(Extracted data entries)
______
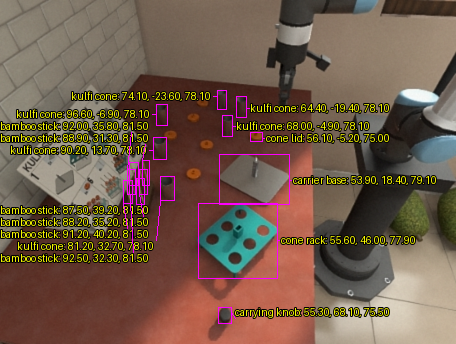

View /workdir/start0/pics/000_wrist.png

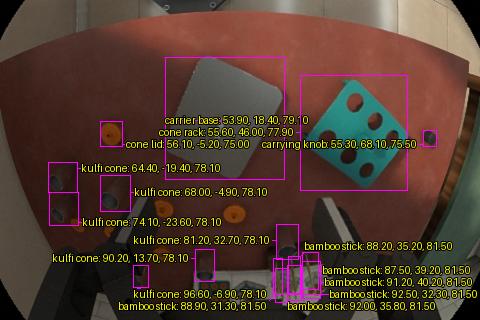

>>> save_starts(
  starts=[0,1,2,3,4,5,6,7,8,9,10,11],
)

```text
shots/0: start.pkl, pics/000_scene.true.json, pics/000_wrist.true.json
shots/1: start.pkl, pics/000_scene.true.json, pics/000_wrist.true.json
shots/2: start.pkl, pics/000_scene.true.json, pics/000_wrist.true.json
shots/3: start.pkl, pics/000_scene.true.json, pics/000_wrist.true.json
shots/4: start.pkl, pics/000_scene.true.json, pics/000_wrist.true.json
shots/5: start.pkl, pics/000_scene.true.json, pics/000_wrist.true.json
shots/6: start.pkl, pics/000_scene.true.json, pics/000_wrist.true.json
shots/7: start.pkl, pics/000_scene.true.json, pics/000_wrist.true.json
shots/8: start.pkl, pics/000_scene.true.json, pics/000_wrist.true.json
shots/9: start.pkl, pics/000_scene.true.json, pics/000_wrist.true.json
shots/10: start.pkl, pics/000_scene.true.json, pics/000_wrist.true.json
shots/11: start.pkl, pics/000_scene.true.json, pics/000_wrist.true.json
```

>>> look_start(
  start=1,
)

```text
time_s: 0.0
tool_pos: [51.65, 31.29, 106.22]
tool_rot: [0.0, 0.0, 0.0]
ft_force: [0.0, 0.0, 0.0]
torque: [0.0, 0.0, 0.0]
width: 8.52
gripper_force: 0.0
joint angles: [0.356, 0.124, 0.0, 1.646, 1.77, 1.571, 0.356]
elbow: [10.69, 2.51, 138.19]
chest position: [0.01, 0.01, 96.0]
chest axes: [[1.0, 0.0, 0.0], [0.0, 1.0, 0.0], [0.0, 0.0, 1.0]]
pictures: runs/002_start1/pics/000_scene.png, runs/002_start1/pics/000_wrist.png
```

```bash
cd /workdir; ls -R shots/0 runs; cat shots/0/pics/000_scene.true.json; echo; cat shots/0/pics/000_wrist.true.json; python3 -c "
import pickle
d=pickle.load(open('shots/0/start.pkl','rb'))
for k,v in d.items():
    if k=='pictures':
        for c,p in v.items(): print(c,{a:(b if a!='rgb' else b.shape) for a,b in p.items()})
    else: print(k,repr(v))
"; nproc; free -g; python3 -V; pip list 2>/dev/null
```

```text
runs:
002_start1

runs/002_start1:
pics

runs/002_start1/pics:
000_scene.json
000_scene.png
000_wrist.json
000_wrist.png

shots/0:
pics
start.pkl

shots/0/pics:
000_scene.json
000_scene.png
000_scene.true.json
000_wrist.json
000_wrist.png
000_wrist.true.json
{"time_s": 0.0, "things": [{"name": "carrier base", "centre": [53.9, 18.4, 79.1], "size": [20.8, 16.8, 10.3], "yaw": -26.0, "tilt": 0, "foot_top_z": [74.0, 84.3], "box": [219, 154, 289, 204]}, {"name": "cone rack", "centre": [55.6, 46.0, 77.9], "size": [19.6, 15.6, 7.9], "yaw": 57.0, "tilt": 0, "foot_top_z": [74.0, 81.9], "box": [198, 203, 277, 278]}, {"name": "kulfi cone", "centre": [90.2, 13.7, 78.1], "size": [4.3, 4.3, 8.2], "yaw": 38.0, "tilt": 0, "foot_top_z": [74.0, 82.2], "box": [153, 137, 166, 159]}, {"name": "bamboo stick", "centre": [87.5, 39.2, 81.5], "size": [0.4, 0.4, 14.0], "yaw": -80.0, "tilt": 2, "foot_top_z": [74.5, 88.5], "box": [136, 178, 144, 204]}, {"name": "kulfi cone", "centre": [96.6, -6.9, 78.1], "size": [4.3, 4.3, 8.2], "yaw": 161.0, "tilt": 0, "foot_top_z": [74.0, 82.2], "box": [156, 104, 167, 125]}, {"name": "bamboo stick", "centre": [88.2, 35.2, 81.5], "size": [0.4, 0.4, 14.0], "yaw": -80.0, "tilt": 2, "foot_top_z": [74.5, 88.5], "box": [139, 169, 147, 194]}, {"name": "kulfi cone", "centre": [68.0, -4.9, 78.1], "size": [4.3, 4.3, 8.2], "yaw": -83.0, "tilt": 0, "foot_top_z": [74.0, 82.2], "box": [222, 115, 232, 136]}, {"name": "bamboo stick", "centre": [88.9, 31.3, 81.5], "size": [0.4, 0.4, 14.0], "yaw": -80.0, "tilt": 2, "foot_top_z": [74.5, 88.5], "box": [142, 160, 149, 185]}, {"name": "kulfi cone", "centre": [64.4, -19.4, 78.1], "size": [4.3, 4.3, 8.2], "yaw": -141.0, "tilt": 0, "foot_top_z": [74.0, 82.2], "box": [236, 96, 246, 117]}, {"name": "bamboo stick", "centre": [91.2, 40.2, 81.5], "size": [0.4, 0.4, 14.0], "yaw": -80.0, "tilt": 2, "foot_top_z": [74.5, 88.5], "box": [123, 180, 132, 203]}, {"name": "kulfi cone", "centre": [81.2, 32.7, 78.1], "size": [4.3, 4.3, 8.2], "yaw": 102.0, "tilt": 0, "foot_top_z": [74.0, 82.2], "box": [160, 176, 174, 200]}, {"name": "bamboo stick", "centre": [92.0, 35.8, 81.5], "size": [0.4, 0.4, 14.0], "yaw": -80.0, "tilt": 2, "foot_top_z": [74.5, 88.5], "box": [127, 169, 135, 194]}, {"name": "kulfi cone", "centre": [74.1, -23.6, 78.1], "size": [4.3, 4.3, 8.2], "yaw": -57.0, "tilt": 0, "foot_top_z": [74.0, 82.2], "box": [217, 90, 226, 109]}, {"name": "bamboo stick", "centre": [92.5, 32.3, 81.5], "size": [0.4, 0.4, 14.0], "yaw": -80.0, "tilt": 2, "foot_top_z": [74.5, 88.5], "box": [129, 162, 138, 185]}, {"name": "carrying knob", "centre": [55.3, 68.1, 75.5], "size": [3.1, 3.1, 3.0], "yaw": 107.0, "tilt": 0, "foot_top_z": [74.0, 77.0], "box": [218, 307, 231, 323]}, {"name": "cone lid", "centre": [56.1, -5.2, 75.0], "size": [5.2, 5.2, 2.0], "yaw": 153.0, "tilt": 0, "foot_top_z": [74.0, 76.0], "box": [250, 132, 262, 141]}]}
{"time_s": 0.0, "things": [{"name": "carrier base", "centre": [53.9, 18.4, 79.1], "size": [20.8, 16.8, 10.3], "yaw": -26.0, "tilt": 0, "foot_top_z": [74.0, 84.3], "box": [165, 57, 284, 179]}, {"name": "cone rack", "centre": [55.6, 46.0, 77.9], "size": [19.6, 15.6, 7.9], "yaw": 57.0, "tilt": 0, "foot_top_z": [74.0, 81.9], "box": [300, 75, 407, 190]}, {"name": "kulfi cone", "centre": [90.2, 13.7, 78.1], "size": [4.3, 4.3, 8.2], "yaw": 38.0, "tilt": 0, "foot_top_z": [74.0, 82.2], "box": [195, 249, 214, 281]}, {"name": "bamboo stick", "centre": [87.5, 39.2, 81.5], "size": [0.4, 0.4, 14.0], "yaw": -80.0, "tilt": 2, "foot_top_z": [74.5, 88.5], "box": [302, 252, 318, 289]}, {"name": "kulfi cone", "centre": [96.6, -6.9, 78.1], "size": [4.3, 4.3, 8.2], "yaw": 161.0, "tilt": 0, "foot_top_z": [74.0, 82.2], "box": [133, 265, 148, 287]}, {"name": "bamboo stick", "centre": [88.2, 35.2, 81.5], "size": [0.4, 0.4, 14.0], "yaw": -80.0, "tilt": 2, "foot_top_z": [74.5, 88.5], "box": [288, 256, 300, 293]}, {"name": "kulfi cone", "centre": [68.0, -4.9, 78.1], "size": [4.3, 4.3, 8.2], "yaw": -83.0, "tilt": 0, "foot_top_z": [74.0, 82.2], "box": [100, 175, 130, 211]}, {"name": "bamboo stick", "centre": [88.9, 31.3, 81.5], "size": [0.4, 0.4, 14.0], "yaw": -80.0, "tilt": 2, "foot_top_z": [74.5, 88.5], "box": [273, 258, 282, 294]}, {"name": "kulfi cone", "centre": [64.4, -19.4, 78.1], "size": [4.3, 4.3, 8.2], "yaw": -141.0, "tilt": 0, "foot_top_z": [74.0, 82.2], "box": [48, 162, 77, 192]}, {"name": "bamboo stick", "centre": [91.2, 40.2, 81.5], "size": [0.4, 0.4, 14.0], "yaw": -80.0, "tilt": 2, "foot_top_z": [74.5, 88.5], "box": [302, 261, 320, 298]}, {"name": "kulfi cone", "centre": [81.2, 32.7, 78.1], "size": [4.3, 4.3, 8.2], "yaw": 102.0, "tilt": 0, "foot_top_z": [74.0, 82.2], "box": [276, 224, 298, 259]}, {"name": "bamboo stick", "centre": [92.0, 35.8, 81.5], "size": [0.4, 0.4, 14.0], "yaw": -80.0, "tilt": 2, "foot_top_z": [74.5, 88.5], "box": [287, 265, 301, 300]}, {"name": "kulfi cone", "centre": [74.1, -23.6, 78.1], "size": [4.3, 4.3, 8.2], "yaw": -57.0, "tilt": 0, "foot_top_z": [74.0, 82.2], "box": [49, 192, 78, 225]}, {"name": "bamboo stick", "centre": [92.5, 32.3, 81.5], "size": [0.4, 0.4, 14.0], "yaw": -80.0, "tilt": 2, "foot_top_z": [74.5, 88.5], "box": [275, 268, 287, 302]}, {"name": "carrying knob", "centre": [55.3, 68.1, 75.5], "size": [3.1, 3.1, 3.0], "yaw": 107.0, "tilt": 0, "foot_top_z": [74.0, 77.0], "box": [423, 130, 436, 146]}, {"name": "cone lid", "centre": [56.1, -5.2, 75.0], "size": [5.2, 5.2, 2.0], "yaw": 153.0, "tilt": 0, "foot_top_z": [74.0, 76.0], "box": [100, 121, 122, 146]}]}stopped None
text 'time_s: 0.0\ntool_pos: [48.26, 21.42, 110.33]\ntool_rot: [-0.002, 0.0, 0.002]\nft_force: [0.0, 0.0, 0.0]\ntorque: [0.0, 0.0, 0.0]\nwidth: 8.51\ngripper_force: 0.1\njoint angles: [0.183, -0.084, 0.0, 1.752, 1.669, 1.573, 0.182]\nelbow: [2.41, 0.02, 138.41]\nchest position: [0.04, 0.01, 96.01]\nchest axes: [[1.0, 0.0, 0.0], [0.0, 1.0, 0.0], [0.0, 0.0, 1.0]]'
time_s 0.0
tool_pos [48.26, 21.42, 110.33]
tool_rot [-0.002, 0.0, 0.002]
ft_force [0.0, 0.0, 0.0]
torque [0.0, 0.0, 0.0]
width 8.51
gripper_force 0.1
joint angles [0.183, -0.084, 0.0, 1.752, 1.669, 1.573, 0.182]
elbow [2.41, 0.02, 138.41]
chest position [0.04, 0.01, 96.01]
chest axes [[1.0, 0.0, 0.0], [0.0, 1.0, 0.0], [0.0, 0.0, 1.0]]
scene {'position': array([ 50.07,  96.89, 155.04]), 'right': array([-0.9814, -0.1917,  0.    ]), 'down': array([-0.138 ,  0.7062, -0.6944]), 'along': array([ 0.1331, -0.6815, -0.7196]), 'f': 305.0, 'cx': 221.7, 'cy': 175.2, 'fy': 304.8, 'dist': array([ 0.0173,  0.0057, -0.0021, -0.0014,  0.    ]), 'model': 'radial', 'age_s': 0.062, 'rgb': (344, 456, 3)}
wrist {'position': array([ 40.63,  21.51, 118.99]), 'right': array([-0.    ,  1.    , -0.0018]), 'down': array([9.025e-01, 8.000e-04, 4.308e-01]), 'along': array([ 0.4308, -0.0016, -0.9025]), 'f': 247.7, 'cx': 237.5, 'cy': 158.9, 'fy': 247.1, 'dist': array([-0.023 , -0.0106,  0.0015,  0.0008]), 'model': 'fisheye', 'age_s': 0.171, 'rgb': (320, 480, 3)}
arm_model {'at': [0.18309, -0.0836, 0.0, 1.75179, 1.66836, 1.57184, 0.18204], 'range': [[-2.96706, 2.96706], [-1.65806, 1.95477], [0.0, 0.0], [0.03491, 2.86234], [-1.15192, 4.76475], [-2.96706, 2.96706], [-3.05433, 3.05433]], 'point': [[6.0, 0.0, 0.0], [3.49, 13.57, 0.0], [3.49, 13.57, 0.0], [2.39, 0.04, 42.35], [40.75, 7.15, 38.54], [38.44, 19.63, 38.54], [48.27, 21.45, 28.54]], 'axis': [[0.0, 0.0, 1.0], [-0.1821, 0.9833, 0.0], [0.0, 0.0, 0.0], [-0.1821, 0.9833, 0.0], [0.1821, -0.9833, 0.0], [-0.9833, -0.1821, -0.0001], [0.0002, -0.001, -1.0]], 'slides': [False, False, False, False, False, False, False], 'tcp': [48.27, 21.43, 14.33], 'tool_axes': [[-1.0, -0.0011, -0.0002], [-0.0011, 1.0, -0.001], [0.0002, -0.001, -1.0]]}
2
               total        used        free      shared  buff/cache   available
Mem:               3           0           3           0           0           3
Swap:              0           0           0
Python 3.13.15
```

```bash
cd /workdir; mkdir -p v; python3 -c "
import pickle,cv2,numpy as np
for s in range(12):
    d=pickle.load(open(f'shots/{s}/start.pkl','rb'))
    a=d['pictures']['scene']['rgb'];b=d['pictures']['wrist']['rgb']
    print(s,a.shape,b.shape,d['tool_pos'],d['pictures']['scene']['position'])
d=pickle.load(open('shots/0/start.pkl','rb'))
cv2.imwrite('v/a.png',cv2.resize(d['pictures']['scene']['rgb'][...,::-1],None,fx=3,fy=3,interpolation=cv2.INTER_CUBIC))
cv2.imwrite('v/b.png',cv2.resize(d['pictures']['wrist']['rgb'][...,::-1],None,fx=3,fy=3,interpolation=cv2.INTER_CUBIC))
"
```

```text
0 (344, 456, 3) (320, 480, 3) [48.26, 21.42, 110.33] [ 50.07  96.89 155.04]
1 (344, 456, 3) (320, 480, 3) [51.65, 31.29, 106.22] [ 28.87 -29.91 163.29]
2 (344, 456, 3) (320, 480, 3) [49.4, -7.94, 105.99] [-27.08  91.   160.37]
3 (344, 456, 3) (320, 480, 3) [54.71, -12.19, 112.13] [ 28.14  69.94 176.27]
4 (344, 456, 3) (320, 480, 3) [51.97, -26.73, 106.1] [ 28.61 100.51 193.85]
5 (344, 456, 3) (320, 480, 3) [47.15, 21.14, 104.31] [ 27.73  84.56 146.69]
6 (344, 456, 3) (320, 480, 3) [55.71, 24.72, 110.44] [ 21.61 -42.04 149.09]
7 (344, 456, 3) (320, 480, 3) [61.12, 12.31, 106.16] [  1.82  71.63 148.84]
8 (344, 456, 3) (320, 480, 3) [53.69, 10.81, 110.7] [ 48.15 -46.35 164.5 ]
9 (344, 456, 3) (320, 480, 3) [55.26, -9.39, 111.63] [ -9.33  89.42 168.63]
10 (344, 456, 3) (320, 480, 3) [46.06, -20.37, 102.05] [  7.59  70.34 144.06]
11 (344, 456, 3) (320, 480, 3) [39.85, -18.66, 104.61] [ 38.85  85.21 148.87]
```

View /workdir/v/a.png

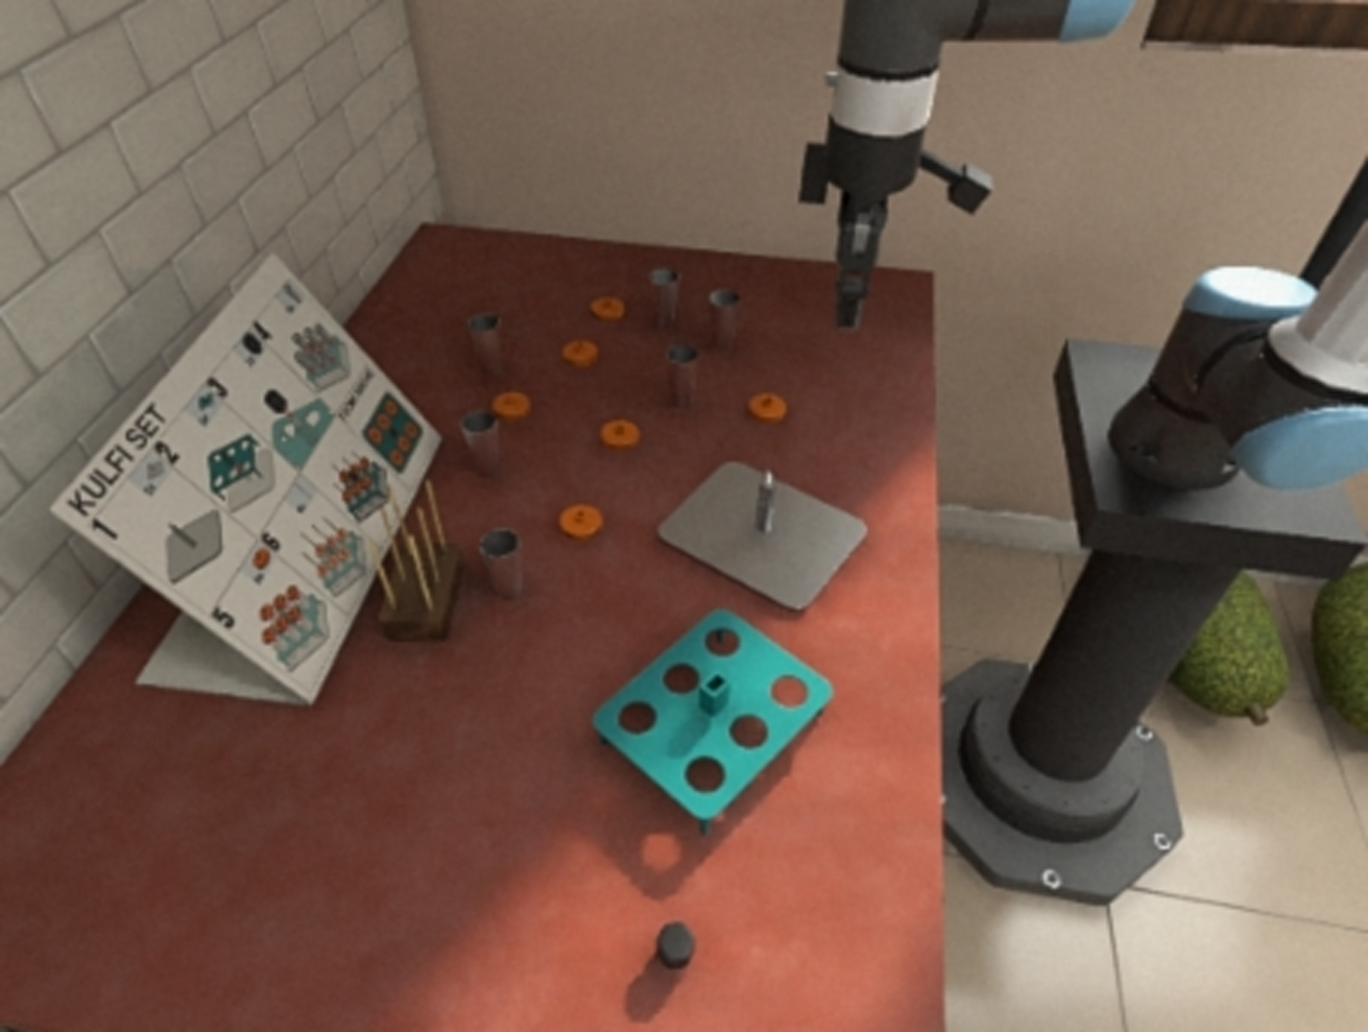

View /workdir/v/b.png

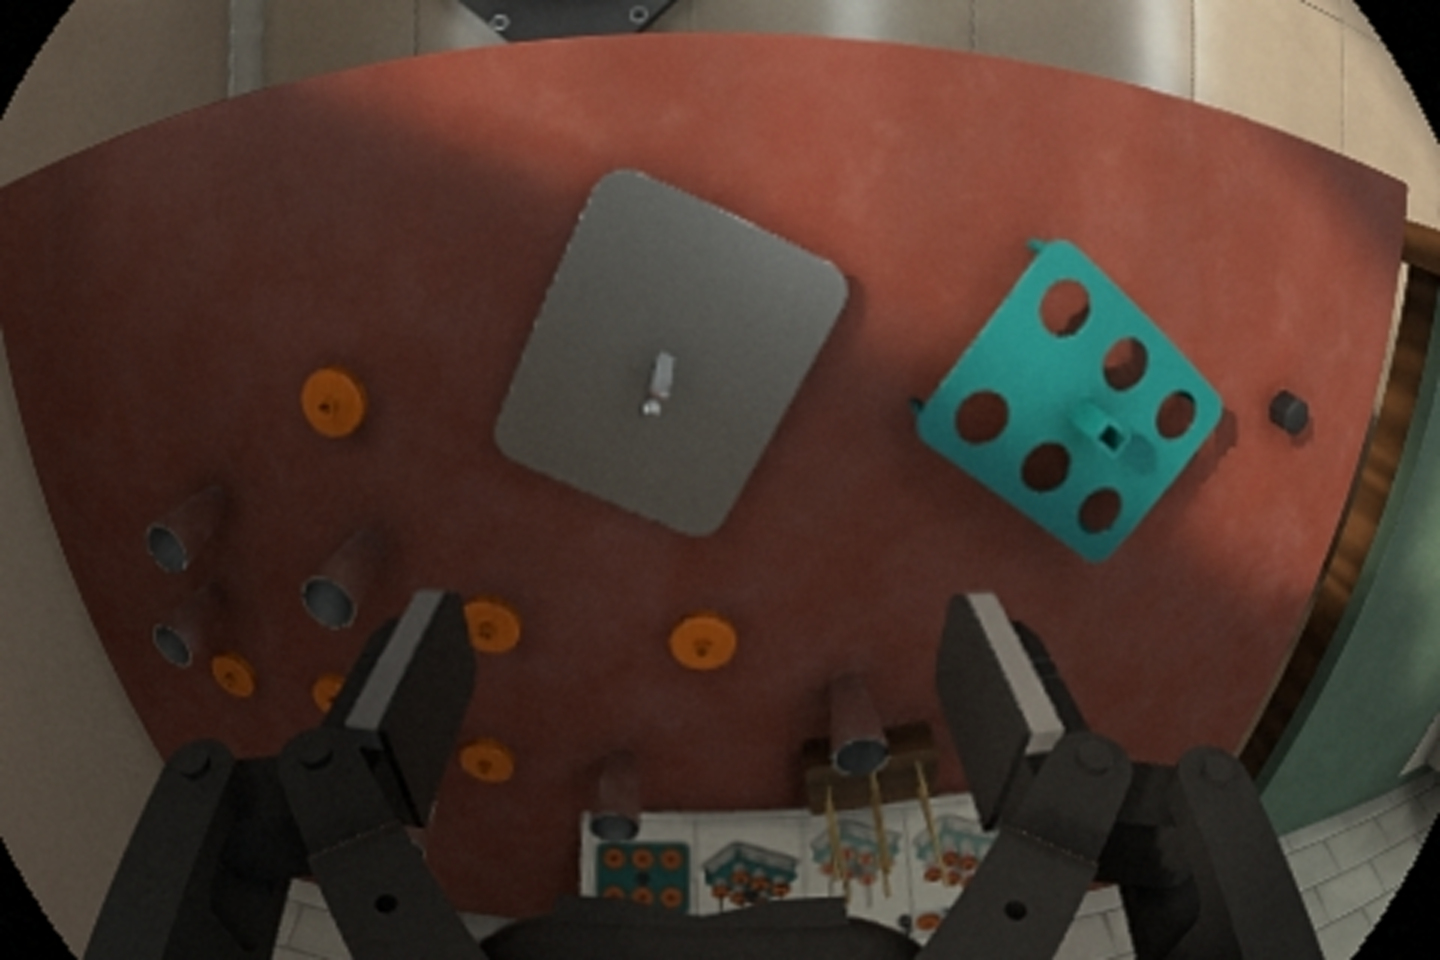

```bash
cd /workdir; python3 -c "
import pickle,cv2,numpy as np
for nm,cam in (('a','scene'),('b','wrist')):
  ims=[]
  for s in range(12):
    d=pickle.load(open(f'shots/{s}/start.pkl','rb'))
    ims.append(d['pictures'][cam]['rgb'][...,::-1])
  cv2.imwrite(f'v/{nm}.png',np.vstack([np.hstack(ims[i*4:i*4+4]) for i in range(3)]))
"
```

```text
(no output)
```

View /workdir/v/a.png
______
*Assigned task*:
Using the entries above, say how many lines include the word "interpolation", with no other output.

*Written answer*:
2